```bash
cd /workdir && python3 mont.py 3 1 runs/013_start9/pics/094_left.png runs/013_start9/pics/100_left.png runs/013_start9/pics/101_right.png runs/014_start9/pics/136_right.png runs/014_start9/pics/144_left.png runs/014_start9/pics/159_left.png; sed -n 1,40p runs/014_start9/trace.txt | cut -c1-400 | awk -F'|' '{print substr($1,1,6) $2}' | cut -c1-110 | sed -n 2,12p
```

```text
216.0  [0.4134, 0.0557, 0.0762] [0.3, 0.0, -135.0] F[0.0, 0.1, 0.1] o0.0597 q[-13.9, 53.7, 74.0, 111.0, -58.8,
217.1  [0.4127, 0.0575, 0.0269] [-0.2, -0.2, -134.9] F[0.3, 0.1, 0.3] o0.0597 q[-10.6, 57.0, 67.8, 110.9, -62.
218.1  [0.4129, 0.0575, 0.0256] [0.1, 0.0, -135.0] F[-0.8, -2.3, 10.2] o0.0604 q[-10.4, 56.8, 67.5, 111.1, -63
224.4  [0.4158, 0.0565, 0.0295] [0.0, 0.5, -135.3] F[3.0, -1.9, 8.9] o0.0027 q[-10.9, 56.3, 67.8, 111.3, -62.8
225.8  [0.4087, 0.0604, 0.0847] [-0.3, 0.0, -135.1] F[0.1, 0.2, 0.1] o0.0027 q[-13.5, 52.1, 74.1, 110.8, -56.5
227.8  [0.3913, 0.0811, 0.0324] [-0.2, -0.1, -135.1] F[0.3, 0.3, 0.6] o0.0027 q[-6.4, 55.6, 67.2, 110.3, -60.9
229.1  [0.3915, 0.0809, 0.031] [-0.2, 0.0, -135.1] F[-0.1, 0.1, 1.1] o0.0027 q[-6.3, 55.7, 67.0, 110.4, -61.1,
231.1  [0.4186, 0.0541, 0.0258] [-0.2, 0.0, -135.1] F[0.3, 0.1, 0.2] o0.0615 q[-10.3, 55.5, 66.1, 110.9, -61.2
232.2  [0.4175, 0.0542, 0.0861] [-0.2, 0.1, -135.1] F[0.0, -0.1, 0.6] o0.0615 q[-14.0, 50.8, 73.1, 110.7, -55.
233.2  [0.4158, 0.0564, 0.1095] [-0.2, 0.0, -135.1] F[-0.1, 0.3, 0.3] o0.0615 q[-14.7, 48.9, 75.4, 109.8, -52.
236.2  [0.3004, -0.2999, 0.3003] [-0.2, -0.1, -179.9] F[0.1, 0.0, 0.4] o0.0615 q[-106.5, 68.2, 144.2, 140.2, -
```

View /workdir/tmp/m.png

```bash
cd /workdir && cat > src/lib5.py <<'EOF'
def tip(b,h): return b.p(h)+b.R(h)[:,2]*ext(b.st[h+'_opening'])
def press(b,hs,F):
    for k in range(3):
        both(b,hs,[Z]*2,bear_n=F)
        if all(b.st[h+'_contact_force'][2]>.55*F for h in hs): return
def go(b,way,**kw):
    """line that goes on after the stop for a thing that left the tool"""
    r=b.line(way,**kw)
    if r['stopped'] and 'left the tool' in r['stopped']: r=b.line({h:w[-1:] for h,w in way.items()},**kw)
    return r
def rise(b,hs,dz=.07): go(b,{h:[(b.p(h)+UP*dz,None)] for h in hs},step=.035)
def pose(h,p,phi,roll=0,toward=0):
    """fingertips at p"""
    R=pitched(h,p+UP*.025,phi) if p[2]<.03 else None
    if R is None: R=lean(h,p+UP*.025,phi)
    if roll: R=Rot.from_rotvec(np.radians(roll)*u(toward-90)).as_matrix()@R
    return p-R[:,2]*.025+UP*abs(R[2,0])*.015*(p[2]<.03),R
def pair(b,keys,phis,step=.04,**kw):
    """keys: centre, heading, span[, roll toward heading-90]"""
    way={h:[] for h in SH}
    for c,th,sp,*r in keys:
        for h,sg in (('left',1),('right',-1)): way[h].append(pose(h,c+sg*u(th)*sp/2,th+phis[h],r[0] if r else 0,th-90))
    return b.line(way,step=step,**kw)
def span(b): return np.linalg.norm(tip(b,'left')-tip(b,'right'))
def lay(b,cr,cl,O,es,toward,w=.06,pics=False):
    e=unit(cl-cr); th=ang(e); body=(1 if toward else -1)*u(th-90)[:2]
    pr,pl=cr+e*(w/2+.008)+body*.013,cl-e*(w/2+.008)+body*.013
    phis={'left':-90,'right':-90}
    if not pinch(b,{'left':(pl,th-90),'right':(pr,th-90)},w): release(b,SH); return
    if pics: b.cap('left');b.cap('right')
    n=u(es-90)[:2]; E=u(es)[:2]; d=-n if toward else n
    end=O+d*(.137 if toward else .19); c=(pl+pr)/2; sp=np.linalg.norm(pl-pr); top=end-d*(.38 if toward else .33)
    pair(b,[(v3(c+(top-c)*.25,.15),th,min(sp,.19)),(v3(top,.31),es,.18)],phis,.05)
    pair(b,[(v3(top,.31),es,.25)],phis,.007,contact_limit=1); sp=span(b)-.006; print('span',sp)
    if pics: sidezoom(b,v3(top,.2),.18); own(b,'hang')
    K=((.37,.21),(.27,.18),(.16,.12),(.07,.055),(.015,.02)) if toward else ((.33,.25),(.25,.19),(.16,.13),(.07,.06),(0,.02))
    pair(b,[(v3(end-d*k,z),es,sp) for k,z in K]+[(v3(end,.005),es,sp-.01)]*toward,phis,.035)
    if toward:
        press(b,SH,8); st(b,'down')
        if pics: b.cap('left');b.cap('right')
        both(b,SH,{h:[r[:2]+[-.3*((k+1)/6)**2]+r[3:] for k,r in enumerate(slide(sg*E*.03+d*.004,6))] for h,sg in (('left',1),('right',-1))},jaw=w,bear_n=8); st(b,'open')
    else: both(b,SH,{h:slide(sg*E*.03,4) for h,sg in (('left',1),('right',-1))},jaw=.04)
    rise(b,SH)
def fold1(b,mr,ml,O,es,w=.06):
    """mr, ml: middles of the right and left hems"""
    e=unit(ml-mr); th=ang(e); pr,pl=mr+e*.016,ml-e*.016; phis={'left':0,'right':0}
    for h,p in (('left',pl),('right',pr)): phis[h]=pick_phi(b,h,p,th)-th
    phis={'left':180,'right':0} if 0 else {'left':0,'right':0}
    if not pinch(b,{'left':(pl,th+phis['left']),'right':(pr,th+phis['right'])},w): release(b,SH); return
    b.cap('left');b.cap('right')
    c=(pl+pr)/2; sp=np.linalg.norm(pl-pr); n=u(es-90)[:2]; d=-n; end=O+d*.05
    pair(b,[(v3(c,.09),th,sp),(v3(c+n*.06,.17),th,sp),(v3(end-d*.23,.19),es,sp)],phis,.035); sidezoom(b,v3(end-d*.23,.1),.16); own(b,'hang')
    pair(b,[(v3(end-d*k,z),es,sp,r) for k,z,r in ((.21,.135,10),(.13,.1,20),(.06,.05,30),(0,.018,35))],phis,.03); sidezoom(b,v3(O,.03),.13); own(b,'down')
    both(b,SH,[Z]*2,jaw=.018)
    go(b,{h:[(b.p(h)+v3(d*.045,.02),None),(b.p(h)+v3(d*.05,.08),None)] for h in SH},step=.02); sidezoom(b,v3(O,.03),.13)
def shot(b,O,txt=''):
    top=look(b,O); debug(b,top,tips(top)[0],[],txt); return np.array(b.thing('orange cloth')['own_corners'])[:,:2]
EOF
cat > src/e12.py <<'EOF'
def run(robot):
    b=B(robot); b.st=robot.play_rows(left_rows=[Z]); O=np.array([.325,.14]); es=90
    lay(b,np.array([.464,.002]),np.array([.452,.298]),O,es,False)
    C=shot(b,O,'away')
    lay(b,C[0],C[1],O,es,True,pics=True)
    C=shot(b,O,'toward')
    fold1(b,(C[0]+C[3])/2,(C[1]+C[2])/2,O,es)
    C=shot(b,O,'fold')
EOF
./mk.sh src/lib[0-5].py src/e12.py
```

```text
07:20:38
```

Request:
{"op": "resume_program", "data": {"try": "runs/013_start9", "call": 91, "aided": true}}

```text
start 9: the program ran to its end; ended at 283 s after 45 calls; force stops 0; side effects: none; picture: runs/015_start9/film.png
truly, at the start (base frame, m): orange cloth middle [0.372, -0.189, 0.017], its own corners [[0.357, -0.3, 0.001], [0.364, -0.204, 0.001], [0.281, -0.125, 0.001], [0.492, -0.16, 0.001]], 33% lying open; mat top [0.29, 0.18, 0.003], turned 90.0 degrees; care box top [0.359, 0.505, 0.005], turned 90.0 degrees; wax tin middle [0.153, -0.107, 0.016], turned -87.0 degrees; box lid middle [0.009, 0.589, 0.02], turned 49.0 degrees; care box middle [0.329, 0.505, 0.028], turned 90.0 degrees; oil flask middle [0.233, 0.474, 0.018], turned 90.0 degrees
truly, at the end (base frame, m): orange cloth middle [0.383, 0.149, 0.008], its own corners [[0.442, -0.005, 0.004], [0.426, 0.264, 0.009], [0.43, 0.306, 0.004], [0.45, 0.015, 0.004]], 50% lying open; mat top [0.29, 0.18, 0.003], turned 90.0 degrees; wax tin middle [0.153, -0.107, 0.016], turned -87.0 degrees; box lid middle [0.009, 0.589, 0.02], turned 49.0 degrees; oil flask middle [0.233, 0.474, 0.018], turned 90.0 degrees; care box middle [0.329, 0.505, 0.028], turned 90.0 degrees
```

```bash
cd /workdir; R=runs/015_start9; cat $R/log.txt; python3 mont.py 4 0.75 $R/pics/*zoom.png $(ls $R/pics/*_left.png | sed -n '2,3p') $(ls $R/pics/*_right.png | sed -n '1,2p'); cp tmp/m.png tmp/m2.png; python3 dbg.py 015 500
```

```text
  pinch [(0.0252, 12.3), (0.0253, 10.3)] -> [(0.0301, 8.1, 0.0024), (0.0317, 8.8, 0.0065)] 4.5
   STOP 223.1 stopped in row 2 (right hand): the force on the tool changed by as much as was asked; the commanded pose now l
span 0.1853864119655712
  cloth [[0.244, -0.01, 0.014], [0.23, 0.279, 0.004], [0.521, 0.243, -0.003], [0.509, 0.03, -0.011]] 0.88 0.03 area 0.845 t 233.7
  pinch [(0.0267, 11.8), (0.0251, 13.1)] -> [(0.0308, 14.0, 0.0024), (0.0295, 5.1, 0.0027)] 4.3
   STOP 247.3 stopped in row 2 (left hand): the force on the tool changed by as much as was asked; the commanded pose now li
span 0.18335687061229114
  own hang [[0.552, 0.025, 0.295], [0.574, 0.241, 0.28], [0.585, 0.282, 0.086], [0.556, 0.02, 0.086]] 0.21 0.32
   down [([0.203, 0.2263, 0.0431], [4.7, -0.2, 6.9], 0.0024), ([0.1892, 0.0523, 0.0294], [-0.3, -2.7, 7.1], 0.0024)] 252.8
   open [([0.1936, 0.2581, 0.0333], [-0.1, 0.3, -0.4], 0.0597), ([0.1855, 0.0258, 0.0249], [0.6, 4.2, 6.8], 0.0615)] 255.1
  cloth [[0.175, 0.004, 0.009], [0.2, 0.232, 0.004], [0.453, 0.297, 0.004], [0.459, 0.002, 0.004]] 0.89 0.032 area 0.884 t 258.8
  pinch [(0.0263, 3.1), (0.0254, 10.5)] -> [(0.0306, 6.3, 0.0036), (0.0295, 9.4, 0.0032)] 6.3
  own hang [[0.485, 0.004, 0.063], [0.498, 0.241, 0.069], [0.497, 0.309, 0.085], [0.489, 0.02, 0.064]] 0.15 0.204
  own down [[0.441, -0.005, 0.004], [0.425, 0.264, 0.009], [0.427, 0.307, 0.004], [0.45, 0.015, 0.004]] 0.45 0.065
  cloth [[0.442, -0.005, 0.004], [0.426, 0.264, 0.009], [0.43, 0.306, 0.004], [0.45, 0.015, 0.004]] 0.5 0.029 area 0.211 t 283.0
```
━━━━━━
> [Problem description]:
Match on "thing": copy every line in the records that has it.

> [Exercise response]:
    """line that goes on after the stop for a thing that left the tool"""
    top=look(b,O); debug(b,top,tips(top)[0],[],txt); return np.array(b.thing('orange cloth')['own_corners'])[:,:2]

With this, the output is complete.